The Committee's purpose is to advise on remuneration and issues relevant to remuneration policies and practices for Senior Management. Responsibilities include:
- Reviewing and evaluating market practices and trends in relation to remuneration relevant to the Company;
- Reviewing and making recommendations to the Board in relation to the Company's remuneration policies and practices for Senior Management; and
- Preparing for the Board any report that may be required under applicable legal or regulatory requirements in relation to remuneration matters.
- Meetings and attendance are reported in the Directors' Report.
The Remuneration and Nomination Committee is comprised of Mr D Ashmore (non-executive Director and Chairman of the committee) and Mr D Cleland.
Detailed disclosure of the remuneration of non-executive Directors, executive Directors and Senior Management is made in the remuneration report forming part of the Directors' Report.

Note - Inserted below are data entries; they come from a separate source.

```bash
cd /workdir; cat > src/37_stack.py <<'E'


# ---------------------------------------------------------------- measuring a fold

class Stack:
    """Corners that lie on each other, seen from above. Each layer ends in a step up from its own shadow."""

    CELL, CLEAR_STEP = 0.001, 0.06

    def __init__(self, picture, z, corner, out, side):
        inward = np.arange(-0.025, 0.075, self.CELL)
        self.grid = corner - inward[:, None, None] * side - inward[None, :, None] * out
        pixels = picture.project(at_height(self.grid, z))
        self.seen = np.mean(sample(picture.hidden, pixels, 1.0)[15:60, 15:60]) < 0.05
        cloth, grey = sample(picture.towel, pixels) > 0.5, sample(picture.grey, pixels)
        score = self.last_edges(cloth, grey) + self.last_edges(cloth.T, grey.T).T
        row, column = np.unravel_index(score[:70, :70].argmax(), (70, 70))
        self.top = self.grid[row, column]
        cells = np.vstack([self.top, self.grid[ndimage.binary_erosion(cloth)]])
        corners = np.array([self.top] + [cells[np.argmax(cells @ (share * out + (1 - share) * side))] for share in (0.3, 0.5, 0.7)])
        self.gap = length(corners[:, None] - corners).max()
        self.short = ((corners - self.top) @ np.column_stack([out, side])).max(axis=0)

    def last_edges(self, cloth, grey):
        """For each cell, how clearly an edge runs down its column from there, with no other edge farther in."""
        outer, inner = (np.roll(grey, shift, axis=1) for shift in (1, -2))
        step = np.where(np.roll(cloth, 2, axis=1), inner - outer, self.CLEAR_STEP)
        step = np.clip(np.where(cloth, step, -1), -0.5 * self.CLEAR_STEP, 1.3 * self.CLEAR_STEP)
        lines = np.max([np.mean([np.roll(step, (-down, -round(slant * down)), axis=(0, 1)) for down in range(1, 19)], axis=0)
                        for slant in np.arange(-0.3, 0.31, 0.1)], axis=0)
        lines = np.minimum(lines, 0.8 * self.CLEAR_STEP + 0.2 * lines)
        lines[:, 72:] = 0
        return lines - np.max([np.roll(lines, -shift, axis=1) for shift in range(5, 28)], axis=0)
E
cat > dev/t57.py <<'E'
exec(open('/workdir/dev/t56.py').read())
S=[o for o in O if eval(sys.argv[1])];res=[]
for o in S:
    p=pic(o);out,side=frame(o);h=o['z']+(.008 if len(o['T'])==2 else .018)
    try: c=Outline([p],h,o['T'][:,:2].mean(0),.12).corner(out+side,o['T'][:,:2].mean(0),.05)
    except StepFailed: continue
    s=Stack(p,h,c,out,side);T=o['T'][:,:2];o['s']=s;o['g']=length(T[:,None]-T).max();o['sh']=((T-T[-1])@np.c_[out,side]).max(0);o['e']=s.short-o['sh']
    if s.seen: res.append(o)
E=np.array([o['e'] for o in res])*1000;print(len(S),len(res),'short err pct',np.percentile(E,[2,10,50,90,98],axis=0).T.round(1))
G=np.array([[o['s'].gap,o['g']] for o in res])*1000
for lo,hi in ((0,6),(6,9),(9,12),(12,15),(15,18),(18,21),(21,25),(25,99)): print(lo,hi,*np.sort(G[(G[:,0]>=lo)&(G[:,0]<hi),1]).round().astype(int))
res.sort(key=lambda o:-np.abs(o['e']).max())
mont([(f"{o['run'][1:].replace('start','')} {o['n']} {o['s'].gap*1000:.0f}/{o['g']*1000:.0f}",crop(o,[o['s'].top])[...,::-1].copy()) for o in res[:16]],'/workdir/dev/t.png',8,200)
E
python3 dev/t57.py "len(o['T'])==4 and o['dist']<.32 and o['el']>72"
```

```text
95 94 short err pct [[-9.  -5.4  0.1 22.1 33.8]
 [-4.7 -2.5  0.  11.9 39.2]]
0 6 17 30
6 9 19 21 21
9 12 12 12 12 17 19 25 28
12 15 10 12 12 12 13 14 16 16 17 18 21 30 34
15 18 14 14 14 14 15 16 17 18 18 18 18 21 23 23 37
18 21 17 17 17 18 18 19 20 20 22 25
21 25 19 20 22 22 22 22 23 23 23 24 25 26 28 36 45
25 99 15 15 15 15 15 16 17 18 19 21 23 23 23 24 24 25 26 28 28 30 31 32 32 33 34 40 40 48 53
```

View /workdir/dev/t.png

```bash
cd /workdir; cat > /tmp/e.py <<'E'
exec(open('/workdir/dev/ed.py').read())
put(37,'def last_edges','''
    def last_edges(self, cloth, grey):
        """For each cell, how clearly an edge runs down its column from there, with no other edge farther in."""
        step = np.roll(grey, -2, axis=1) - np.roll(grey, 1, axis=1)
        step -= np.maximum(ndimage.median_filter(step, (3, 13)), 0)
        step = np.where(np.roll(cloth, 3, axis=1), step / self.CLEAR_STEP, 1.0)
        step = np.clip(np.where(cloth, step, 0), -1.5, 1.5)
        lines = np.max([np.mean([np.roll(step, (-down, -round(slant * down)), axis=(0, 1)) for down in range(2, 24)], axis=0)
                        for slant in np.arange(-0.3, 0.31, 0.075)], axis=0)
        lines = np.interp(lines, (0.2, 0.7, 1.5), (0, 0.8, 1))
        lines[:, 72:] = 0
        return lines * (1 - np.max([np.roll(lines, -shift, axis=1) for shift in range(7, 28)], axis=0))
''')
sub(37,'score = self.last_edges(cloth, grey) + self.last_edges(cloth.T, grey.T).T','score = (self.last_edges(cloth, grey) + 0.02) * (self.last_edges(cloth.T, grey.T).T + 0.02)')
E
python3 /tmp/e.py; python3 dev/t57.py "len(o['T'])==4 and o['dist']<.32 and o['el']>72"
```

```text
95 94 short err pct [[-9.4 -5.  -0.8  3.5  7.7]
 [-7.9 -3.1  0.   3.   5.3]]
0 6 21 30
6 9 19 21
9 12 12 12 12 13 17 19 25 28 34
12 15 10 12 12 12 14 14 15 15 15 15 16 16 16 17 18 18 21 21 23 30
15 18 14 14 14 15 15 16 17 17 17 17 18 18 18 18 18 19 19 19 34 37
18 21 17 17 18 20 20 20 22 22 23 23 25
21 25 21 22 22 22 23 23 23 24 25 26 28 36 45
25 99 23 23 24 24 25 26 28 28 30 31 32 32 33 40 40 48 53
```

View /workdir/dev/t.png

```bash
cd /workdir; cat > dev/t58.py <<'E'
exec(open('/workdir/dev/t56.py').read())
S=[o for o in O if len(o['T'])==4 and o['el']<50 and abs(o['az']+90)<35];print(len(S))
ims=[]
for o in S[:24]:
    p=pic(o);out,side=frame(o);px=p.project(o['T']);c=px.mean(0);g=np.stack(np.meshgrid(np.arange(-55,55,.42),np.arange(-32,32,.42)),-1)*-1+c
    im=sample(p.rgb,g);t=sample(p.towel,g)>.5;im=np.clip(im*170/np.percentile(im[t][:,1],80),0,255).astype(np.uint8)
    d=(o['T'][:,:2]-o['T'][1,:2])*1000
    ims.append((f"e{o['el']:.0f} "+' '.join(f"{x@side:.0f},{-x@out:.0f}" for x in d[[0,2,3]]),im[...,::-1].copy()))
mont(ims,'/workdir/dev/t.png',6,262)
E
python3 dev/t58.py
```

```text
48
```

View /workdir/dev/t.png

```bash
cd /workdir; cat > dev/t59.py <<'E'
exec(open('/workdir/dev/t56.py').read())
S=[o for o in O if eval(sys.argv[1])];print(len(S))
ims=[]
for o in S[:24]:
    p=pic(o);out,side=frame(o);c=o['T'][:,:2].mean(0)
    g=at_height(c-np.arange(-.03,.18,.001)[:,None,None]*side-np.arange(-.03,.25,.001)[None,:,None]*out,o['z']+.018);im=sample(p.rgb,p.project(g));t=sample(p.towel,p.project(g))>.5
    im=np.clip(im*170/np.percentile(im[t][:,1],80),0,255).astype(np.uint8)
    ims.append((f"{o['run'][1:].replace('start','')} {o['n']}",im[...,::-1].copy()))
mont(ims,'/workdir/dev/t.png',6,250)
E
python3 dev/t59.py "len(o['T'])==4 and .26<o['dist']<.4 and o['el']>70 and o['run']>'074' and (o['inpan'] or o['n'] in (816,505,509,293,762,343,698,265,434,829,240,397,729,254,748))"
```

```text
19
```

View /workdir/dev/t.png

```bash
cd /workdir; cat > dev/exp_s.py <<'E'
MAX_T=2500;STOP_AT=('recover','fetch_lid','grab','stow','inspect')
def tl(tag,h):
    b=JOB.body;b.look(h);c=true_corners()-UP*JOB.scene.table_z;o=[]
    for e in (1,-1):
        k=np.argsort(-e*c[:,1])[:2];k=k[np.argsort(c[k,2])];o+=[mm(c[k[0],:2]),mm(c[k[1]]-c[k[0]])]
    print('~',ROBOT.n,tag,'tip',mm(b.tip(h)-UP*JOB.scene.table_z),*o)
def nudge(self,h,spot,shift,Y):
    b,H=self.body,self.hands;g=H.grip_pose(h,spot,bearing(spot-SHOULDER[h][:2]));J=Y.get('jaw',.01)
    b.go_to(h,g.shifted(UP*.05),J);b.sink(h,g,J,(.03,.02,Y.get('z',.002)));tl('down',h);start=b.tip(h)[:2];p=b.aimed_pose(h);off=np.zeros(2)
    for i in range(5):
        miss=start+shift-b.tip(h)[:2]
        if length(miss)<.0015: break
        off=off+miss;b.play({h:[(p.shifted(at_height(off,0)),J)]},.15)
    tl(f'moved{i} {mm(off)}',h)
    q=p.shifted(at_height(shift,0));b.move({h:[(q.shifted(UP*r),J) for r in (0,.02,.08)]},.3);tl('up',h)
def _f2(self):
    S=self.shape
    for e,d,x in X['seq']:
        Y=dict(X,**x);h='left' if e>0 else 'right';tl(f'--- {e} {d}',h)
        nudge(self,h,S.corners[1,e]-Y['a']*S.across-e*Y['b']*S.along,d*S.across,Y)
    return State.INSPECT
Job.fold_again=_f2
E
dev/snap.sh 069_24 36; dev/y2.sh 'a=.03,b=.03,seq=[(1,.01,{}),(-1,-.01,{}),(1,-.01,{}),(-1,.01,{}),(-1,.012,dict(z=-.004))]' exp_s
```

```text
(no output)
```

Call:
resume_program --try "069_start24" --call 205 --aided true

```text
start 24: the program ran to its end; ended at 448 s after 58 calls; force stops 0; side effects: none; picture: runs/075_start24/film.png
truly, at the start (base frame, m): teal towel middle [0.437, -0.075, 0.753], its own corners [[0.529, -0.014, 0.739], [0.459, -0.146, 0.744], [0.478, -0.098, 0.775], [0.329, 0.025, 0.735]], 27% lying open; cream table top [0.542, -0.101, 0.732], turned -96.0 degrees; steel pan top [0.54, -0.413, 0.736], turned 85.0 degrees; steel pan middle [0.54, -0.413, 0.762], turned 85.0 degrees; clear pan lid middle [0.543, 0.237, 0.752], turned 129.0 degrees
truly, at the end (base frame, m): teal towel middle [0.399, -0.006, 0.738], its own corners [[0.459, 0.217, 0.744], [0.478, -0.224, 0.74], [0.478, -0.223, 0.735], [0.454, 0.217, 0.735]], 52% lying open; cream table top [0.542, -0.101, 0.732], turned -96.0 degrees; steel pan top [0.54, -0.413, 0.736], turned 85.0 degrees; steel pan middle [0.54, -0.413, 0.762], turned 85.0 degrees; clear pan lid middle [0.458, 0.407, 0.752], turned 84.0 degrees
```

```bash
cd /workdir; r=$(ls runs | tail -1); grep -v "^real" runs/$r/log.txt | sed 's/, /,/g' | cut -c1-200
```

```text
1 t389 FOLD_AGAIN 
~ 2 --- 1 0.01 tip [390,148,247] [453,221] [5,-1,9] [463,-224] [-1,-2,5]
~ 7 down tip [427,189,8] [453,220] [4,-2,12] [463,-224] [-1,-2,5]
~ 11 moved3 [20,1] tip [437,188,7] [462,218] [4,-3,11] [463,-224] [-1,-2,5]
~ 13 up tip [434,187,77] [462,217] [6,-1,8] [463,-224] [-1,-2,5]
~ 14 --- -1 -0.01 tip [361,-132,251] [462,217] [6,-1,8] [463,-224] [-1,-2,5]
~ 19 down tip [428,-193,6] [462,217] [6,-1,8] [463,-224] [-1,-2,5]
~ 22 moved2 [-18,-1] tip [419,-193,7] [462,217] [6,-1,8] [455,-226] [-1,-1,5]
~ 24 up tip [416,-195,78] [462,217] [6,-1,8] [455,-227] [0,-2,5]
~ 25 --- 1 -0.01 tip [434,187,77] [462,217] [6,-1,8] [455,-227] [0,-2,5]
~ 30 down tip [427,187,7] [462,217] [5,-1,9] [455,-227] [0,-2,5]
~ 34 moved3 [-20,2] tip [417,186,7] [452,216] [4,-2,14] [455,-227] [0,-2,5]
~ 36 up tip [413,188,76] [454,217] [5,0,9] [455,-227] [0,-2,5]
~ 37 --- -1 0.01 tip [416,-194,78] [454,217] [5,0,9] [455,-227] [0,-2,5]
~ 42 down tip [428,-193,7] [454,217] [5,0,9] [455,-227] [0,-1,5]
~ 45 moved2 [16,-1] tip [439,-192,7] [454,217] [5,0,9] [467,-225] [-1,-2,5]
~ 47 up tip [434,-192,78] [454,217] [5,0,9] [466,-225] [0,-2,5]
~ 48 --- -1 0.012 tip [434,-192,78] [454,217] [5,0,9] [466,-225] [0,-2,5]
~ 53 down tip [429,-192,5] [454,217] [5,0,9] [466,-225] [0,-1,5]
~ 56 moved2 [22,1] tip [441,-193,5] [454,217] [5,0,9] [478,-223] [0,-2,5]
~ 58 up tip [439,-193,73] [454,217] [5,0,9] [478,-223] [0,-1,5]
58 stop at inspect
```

The remuneration of the non-executive directors comprises only directors' fees and statutory superannuation. They have no other entitlement. The remuneration of the senior managers comprises a base salary, statutory superannuation and the opportunity to receive a performance bonus based on the company exceeding budget Profit Before Tax ("PBT") achieved in the financial year.
There is no scheme for retirement benefits for non-executive directors, other than for statutory superannuation for non-executive directors.
The Company does not currently have any active equity-based remuneration schemes.
A copy of the Remuneration Committee Charter is included in the Corporate Governance Charter, section 6 which is located on the Company's website (www.saferoads.com.au) under the Investor Relations icon.